Grassland represents one of the most important terrestrial ecosystems. Desert steppe, located in the transitional zone between grassland and desert ecosystems, constitutes a xeric grassland ecosystem marking the transition from steppe to desert, and represents a vulnerable ecological zone. In Inner Mongolia, desert steppe is distributed across the arid and semi-arid regions of west-central Inner Mongolia Plateau, primarily on the stratified high plain north of the Yinshan Mountains, extending from Sunite in the east to Urad in the west, connecting with the desert steppe in southern Mongolia to the northwest, and linking with the warm temperate desert steppe in central and western Ordos Plateau via the Yellow River barrier to the southwest.
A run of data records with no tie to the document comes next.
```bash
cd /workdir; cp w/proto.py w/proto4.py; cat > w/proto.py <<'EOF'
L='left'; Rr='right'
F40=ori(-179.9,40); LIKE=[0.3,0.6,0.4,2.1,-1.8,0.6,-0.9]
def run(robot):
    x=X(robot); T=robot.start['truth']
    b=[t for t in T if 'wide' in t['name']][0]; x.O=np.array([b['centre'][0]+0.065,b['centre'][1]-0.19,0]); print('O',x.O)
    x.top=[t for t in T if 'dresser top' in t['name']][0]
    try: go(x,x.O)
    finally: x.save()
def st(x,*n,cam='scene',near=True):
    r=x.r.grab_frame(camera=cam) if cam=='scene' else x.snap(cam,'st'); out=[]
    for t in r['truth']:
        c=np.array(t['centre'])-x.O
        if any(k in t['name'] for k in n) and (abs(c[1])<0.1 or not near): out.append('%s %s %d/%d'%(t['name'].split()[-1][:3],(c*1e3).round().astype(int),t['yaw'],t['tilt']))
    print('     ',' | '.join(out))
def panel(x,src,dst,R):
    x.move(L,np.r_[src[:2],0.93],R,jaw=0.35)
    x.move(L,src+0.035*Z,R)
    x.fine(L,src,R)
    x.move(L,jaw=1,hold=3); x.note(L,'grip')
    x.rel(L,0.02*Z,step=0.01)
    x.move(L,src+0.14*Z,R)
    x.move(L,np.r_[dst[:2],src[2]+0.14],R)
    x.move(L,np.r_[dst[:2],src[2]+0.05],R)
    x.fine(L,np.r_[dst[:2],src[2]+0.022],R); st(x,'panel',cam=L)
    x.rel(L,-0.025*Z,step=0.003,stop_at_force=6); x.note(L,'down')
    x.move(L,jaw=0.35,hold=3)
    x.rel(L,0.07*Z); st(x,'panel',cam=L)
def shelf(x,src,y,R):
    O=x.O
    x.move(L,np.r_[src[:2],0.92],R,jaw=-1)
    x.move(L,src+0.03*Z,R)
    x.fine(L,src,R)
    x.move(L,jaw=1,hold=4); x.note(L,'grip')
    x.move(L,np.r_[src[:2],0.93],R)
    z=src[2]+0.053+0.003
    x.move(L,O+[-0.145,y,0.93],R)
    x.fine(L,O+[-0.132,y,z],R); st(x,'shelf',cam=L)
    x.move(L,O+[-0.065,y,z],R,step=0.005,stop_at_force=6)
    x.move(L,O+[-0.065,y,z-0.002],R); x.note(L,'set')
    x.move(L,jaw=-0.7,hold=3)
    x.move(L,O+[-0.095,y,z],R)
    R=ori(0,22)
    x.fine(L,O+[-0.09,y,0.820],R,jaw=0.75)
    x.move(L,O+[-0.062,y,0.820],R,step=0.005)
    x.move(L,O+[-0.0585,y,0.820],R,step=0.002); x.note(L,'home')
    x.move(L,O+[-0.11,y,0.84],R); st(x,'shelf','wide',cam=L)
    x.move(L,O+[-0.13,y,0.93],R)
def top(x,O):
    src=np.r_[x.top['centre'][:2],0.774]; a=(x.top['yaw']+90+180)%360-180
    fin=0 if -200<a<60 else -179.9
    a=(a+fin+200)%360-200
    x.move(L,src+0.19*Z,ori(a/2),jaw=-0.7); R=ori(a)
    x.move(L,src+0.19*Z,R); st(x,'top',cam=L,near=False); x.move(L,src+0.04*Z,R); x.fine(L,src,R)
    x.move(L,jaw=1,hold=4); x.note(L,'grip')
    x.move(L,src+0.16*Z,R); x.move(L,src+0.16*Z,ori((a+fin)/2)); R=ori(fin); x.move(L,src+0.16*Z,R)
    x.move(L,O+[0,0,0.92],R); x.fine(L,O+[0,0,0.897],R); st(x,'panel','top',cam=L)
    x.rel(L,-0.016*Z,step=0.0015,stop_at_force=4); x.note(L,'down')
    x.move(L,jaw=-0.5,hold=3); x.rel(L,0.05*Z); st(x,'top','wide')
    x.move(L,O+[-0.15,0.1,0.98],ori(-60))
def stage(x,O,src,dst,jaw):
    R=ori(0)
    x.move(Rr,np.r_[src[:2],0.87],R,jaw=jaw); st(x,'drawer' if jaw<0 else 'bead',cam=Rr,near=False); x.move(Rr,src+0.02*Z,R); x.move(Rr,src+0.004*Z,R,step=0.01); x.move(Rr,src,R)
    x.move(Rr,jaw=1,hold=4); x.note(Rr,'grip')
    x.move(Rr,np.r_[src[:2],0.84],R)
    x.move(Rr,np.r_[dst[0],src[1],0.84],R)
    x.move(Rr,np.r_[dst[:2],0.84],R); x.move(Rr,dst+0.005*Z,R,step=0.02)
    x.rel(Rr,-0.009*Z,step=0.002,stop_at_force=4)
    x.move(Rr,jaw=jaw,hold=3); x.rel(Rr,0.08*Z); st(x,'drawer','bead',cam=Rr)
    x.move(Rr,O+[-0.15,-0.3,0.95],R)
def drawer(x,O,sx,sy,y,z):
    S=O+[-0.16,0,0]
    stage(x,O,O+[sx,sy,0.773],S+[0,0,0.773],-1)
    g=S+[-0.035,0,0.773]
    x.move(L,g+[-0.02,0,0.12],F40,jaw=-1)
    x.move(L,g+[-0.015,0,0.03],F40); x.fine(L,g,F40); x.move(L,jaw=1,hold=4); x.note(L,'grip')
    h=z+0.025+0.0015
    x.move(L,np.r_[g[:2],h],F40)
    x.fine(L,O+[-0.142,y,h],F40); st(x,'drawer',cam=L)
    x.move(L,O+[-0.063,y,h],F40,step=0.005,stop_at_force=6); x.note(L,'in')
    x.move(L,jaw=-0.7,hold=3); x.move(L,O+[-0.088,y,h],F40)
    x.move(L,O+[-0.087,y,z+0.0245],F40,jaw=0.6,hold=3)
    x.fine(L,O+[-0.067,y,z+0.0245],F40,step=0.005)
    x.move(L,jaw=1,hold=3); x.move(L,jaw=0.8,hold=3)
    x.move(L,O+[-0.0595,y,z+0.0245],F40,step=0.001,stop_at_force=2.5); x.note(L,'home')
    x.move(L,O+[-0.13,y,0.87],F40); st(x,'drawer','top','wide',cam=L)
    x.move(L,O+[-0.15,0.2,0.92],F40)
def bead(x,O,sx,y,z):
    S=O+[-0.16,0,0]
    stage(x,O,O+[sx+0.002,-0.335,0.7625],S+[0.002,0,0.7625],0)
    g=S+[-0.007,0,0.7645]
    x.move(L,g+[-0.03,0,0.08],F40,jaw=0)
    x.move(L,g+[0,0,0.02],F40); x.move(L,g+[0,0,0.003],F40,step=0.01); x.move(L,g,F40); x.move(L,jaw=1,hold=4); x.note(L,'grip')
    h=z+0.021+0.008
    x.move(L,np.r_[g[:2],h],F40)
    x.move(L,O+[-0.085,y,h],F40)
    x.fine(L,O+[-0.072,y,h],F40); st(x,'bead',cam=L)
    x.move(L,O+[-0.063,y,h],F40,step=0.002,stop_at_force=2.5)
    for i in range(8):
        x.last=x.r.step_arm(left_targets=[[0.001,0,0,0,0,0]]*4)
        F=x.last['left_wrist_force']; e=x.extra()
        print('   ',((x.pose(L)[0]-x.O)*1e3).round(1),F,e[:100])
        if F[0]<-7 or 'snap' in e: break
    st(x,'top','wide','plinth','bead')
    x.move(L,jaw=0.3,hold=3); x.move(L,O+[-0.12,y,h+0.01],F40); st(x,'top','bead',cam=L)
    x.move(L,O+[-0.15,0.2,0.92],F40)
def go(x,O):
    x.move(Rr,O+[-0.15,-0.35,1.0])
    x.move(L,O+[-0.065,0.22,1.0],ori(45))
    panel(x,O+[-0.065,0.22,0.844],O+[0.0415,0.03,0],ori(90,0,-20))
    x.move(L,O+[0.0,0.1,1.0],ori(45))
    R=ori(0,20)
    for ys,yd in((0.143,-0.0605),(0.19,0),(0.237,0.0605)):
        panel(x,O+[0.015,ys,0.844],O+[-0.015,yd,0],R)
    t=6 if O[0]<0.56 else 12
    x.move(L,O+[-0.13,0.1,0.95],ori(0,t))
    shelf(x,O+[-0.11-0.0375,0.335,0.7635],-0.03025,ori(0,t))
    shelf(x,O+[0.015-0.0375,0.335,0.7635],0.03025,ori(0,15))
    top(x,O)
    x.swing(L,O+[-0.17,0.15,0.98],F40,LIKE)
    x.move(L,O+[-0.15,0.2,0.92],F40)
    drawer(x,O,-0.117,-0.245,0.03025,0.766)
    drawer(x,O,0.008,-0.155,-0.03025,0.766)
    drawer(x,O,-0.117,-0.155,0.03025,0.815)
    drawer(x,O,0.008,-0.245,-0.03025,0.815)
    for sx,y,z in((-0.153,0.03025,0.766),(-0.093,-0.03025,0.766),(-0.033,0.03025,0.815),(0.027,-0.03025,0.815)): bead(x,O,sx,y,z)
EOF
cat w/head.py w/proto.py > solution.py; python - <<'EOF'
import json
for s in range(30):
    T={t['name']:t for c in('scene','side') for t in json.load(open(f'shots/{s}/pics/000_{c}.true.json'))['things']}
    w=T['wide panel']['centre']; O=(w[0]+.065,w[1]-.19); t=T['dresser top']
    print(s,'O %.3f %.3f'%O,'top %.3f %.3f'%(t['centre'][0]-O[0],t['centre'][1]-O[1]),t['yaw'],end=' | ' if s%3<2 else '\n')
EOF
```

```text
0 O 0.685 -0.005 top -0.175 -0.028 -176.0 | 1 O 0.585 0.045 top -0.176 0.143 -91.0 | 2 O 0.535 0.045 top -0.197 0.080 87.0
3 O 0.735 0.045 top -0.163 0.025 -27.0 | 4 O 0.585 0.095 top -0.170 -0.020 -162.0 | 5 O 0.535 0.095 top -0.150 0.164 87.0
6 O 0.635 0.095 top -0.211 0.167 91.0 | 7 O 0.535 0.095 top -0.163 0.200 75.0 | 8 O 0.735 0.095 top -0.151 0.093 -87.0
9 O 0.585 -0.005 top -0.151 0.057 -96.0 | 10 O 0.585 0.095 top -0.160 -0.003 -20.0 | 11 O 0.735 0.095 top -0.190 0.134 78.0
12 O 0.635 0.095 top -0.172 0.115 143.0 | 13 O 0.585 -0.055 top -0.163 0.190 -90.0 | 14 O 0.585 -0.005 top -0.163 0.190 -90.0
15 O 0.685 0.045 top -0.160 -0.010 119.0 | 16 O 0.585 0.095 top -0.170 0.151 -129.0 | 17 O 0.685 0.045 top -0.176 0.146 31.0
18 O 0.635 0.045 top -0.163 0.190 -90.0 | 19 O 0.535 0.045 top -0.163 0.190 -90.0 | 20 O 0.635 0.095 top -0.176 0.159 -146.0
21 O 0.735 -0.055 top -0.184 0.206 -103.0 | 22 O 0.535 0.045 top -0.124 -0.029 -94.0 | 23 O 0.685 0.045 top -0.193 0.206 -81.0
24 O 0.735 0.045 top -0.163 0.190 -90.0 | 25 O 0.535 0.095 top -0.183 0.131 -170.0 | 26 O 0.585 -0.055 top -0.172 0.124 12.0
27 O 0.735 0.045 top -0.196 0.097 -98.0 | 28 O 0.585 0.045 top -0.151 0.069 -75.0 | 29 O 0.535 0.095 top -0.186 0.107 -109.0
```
The region receives 150–250 mm of mean annual precipitation, concentrated in summer, with frequent spring droughts and a mean annual temperature of 2–5°C. With accumulated temperature ≥10°C of 2200–2500°C, this region represents a zonal vegetation type transitioning gradually from grassland to desert. Its location along the monsoon margin makes the ecosystem exceptionally sensitive to climate change.

As the primary water source in this arid and semi-arid region, atmospheric precipitation constitutes the key limiting factor for vegetation growth. Under global warming, precipitation patterns have changed significantly worldwide, manifested in annual and seasonal precipitation distribution and extreme precipitation events (single precipitation events, precipitation pulses). Precipitation deficits trigger drought, leading researchers to define numerous drought indices for analyzing drought characteristics and causes, including the Standardized Precipitation Index and Palmer Drought Severity Index, which have been widely applied. Extreme climate events deteriorate ecological environments, with extreme drought significantly impacting plant eco-physiological processes and biodiversity in ecosystems. Researchers have proposed different extreme drought indices, among which consecutive dry days (Dry spell) have been widely applied in drought analysis. Studies based on this index have analyzed non-precipitation days and consecutive dry days in different regions, as well as circulation conditions and the impacts of precipitation pulses on ecosystems and fires in arid and semi-arid regions.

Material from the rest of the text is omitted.